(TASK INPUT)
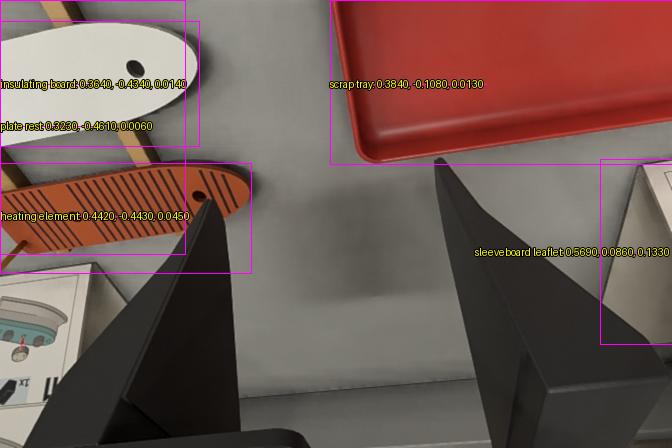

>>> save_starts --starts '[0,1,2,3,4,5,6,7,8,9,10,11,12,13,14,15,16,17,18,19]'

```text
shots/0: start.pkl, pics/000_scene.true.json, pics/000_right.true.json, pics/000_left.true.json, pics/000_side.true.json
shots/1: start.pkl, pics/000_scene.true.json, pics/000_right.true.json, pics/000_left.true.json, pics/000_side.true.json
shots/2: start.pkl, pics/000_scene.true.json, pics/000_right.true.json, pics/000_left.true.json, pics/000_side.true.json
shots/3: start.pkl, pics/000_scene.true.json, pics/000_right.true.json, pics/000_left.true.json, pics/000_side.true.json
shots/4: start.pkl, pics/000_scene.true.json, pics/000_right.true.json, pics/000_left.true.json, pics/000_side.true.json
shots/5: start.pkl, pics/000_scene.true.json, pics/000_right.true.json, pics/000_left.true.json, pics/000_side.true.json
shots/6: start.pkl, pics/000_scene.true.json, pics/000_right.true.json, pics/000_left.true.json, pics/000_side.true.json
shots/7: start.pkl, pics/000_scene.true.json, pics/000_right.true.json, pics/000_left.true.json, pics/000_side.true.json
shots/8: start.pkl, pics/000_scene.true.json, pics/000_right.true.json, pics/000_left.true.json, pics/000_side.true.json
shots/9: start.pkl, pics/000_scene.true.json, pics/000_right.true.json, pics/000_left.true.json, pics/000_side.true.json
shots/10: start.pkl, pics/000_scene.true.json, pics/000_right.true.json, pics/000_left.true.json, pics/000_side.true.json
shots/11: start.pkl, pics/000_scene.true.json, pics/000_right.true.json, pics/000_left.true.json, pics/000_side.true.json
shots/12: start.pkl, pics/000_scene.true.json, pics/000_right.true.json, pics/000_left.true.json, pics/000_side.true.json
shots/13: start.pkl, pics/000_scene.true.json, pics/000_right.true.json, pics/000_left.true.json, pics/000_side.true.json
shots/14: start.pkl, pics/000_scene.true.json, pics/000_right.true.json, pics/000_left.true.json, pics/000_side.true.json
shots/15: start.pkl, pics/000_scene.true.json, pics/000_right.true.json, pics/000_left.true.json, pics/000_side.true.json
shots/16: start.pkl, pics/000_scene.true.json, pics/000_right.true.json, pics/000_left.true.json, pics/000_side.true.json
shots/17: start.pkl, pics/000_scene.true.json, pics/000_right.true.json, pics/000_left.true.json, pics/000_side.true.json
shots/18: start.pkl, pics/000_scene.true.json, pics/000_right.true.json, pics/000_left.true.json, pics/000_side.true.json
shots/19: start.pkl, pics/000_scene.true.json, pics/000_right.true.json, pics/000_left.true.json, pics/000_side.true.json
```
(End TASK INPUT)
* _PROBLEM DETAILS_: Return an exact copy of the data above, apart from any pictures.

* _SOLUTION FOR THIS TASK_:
>>> save_starts --starts '[0,1,2,3,4,5,6,7,8,9,10,11,12,13,14,15,16,17,18,19]'

```text
shots/0: start.pkl, pics/000_scene.true.json, pics/000_right.true.json, pics/000_left.true.json, pics/000_side.true.json
shots/1: start.pkl, pics/000_scene.true.json, pics/000_right.true.json, pics/000_left.true.json, pics/000_side.true.json
shots/2: start.pkl, pics/000_scene.true.json, pics/000_right.true.json, pics/000_left.true.json, pics/000_side.true.json
shots/3: start.pkl, pics/000_scene.true.json, pics/000_right.true.json, pics/000_left.true.json, pics/000_side.true.json
shots/4: start.pkl, pics/000_scene.true.json, pics/000_right.true.json, pics/000_left.true.json, pics/000_side.true.json
shots/5: start.pkl, pics/000_scene.true.json, pics/000_right.true.json, pics/000_left.true.json, pics/000_side.true.json
shots/6: start.pkl, pics/000_scene.true.json, pics/000_right.true.json, pics/000_left.true.json, pics/000_side.true.json
shots/7: start.pkl, pics/000_scene.true.json, pics/000_right.true.json, pics/000_left.true.json, pics/000_side.true.json
shots/8: start.pkl, pics/000_scene.true.json, pics/000_right.true.json, pics/000_left.true.json, pics/000_side.true.json
shots/9: start.pkl, pics/000_scene.true.json, pics/000_right.true.json, pics/000_left.true.json, pics/000_side.true.json
shots/10: start.pkl, pics/000_scene.true.json, pics/000_right.true.json, pics/000_left.true.json, pics/000_side.true.json
shots/11: start.pkl, pics/000_scene.true.json, pics/000_right.true.json, pics/000_left.true.json, pics/000_side.true.json
shots/12: start.pkl, pics/000_scene.true.json, pics/000_right.true.json, pics/000_left.true.json, pics/000_side.true.json
shots/13: start.pkl, pics/000_scene.true.json, pics/000_right.true.json, pics/000_left.true.json, pics/000_side.true.json
shots/14: start.pkl, pics/000_scene.true.json, pics/000_right.true.json, pics/000_left.true.json, pics/000_side.true.json
shots/15: start.pkl, pics/000_scene.true.json, pics/000_right.true.json, pics/000_left.true.json, pics/000_side.true.json
shots/16: start.pkl, pics/000_scene.true.json, pics/000_right.true.json, pics/000_left.true.json, pics/000_side.true.json
shots/17: start.pkl, pics/000_scene.true.json, pics/000_right.true.json, pics/000_left.true.json, pics/000_side.true.json
shots/18: start.pkl, pics/000_scene.true.json, pics/000_right.true.json, pics/000_left.true.json, pics/000_side.true.json
shots/19: start.pkl, pics/000_scene.true.json, pics/000_right.true.json, pics/000_left.true.json, pics/000_side.true.json
```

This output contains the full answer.